Arthur Maertens

Personal information
- Full name: Arthur Josephus Maertens
- Born: 11 July 1892 Zwevezele, Belgium
- Died: 27 December 1962 (aged 70) Zwevezele, Belgium
- Weight: 81 kg (179 lb)

Team information
- Discipline: Road Track
- Role: Rider

Professional teams
- 1911–1914: La Française-Diamant
- 1919–1920: Individual

= Arthur Maertens =

Belgian cyclist (1892–1962)

Arthur Josephus Maertens (later Arthur Martens; 11 July 1892 – 27 December 1962) was a Belgian track and road cyclist, café owner and bicycle frame builder. He competed professionally before the First World War and finished fifth in the inaugural Tour of Flanders in 1913.

== Biography ==

Maertens was born in Zwevezele, West Flanders, the son of Ferdinand Maertens and Sidonia Vandenberghe. He began racing at a young age, while his younger brothers Florent Maertens and René Maertens also became competitive cyclists.

He turned professional in 1911 with the French La Française-Diamant team, alongside leading riders such as Cyrille Van Hauwaert, Eugène Christophe and Octave Lapize.

His strongest season came in 1913 competing in main international cycling monuments, although it was also marked by misfortune. Maertens was one of the 37 starters in the 1913 inaugural edition of the Tour of Flanders. He was part of the leading breakaway and at one kilometre before the finish he rode away with Auguste Dierickx. However, he crashed entering the velodrome at Mariakerke. He eventually finishing fifth behind Paul Deman, Joseph Van Daele, Victor Doms and Auguste Dierickx.

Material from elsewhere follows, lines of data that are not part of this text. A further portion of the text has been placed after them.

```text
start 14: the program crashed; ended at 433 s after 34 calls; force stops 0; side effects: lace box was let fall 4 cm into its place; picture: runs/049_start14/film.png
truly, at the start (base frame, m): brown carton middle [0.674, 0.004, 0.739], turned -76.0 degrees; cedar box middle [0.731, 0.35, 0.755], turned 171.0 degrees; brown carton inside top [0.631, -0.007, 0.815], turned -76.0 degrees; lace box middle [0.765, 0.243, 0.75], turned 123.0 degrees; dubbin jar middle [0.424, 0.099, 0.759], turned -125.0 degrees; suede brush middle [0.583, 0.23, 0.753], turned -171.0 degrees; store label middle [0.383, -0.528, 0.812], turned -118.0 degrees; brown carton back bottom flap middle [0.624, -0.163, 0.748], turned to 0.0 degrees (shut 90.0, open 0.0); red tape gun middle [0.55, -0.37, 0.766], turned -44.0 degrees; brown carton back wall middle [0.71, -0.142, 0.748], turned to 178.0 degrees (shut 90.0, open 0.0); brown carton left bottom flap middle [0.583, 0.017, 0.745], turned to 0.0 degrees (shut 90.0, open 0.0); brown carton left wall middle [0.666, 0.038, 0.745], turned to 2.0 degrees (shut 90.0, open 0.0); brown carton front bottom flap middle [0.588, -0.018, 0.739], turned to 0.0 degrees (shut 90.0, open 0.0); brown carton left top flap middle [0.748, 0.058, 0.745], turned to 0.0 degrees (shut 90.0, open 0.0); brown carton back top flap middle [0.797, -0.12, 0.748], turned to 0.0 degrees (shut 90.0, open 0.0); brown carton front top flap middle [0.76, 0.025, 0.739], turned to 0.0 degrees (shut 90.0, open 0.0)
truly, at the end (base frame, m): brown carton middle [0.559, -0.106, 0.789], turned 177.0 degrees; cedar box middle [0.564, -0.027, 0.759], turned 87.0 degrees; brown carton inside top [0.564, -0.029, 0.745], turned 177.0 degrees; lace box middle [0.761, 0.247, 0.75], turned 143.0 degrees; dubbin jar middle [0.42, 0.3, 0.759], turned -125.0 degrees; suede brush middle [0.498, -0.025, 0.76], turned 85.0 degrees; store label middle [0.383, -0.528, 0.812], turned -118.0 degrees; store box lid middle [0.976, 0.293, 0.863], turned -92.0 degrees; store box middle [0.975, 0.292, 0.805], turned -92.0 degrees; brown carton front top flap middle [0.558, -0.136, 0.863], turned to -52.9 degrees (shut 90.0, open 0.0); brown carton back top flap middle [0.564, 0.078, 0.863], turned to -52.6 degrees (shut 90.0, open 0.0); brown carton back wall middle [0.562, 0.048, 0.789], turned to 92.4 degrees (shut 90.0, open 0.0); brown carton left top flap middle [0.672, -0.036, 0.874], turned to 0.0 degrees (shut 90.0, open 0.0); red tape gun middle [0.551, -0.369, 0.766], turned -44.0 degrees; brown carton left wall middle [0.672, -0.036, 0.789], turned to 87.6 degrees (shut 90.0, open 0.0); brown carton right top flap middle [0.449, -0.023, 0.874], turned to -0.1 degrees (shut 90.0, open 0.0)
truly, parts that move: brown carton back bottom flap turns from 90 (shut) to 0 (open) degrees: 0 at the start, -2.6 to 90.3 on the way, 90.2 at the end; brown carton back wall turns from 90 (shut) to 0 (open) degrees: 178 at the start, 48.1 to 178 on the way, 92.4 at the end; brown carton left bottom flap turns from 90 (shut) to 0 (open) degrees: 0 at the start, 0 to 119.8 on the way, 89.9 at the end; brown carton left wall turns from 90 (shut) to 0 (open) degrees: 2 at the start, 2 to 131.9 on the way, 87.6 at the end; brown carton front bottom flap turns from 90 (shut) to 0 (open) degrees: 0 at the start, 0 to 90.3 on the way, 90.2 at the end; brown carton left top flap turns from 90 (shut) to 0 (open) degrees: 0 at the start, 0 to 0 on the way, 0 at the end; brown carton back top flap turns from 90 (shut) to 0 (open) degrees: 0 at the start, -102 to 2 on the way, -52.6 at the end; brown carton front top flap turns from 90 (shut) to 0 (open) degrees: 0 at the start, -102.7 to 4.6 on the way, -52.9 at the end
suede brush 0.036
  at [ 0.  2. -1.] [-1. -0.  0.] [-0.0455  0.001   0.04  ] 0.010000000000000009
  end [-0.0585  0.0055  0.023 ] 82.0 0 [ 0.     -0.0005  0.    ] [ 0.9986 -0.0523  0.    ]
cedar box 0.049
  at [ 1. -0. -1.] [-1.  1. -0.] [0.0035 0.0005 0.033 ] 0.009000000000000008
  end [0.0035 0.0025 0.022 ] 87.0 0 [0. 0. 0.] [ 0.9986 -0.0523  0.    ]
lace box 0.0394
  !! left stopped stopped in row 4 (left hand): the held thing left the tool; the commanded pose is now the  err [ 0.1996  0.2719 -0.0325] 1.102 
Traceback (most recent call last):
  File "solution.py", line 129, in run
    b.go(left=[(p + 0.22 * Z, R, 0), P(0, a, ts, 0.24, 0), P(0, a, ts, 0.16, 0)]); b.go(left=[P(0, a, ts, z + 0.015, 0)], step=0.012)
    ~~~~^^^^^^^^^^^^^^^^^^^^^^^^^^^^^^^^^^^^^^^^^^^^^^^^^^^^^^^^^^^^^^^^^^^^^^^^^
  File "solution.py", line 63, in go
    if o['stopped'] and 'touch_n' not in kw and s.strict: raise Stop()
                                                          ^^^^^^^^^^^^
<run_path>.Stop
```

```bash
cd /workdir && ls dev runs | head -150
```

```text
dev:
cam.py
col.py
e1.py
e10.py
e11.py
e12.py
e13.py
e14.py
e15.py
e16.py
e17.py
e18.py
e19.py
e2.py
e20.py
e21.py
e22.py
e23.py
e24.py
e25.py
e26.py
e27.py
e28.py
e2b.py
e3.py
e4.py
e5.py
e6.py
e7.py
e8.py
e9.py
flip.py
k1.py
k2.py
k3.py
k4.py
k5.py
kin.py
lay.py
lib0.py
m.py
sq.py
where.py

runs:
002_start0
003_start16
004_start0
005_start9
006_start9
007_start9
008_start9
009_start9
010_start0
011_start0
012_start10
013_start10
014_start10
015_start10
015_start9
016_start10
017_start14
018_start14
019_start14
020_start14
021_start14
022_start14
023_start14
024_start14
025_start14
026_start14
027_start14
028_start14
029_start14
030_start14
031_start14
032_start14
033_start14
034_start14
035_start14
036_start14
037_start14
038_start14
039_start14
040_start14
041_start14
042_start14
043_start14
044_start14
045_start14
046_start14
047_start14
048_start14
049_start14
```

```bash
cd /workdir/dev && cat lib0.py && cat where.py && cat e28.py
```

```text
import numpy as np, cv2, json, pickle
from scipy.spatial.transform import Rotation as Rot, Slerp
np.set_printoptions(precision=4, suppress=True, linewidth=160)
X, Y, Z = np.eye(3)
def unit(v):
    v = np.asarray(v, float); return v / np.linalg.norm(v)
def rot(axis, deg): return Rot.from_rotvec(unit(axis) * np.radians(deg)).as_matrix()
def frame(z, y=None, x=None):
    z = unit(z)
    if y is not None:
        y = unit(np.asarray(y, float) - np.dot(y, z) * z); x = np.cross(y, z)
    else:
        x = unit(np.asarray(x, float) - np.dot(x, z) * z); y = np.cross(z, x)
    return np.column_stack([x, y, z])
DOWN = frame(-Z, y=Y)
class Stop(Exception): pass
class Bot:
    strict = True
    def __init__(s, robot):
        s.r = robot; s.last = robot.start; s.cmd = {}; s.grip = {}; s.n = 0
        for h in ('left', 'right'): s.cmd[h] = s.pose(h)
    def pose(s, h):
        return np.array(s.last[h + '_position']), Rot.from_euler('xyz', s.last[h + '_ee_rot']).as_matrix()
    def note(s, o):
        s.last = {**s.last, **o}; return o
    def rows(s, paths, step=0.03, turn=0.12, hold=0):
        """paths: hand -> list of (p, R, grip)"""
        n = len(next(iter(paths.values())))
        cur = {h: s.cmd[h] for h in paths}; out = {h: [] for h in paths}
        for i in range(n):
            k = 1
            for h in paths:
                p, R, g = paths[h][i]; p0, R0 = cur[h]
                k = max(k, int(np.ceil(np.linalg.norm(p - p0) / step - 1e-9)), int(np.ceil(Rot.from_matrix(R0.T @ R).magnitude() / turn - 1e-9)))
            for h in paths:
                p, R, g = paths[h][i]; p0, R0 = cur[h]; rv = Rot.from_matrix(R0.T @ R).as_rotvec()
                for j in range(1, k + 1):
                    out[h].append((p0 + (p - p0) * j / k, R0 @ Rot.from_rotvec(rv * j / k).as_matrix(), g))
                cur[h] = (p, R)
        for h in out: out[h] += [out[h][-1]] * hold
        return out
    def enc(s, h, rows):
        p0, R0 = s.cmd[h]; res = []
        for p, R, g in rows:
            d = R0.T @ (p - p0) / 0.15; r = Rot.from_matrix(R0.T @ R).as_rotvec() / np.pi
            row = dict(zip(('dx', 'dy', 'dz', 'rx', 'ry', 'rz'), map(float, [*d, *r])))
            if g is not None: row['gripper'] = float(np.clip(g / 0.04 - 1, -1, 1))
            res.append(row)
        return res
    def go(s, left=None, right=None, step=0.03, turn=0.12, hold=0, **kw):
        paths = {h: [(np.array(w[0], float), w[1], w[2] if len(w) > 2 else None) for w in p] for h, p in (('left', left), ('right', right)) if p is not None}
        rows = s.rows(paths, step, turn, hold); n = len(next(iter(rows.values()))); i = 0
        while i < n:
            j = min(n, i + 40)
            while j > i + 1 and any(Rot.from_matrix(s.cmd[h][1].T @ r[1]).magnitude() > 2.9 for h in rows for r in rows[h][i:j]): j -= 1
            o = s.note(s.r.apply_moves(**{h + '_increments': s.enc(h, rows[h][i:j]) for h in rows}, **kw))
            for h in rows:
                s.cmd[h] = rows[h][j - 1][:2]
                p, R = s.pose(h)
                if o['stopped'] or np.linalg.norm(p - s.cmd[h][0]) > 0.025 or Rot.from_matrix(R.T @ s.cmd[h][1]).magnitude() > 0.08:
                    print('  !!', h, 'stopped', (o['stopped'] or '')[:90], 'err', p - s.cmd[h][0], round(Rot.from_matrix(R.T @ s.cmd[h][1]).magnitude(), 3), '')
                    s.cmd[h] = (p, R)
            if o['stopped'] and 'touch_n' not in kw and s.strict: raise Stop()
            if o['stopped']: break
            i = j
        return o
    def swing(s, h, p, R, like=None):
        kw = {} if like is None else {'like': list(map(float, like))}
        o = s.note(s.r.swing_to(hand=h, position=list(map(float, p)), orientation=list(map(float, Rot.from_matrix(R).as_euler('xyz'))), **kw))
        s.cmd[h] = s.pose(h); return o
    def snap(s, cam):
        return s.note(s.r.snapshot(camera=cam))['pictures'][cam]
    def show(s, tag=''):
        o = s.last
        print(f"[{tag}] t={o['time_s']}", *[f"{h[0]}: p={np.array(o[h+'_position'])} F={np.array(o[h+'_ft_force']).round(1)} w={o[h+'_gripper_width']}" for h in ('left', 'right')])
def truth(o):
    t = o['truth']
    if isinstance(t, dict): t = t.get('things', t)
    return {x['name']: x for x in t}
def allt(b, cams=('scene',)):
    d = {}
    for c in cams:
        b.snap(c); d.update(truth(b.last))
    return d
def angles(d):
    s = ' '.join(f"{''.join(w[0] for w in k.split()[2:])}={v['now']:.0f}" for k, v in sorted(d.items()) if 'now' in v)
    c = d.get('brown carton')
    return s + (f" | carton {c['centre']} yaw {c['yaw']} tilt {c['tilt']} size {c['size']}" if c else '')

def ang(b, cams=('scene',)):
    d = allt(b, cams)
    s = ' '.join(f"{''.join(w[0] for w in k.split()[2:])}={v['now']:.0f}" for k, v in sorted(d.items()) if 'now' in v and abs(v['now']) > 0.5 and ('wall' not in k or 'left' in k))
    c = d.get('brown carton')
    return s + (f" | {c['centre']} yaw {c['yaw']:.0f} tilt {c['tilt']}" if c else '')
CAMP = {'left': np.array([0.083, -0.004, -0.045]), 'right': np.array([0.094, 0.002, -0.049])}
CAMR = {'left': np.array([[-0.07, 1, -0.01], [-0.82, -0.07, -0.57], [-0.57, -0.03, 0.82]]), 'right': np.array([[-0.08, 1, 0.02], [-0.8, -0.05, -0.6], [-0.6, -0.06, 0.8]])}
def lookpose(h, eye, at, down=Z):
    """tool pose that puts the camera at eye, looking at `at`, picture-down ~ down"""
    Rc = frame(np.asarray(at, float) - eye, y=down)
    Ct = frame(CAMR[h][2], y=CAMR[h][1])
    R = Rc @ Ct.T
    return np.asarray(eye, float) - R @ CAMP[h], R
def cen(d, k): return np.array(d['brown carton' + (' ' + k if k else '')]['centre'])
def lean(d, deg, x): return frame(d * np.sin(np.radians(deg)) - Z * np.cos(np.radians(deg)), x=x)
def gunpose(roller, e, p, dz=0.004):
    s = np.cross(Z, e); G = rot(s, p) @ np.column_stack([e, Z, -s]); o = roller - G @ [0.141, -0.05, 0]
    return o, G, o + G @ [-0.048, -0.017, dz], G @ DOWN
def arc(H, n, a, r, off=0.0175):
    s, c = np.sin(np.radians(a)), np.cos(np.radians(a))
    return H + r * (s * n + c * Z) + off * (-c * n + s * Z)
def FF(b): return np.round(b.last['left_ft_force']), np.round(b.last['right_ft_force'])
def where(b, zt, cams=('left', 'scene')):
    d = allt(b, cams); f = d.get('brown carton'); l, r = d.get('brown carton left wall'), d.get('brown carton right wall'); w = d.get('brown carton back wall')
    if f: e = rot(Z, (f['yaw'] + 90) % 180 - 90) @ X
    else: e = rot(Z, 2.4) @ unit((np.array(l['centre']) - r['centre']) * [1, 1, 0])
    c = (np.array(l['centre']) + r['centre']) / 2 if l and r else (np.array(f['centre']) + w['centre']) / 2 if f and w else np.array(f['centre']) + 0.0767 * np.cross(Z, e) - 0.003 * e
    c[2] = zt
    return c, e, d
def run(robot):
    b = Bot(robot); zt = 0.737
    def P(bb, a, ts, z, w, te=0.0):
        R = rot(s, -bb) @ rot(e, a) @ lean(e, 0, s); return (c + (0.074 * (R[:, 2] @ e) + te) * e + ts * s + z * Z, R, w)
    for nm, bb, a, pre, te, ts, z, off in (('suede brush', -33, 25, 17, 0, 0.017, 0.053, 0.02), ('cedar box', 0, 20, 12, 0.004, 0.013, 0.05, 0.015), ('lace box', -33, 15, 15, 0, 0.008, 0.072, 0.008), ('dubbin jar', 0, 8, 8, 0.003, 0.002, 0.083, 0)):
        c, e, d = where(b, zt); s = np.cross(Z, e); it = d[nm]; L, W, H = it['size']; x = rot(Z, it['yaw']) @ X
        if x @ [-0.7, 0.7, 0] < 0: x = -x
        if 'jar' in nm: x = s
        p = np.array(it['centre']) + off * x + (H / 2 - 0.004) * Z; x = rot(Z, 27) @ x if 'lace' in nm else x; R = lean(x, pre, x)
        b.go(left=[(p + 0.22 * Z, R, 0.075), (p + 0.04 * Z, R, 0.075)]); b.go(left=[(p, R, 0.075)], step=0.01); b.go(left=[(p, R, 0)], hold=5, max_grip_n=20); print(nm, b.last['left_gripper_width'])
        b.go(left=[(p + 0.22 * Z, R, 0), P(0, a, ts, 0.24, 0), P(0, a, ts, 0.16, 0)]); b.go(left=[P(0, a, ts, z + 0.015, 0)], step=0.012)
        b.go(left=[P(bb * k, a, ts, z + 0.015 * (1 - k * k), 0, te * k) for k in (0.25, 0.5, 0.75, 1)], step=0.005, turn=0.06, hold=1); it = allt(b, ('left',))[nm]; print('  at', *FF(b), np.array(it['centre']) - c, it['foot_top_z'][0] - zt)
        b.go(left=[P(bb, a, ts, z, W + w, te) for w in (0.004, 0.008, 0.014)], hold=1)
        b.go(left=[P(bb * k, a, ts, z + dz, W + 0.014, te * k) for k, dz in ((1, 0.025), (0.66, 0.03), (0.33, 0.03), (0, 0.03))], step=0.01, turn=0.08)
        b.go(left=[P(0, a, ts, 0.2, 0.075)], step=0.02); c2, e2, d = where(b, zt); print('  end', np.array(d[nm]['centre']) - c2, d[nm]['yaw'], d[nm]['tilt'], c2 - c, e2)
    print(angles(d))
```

Maertens also participated that year at the 1913 Paris–Roubaix. Also riding in the front group, he fell 20 kilomters before the finish after his frame broke. With his team he also rode the at the 1913 Tour de France, but after team leader Octave Lapize withdrew, the La Française squad left the Tour.

In 1913, Maertens also achieved success in track cycling, winning team races at Torhout, Brussels–Karreveld and Meulebeke, while finishing second at Gentbrugge and Gent–Mariakerke.

The outbreak of the World War I brought his professional cycling career to an abrupt end. After the war he briefly returned to racing as an independent rider, achieving only limited success.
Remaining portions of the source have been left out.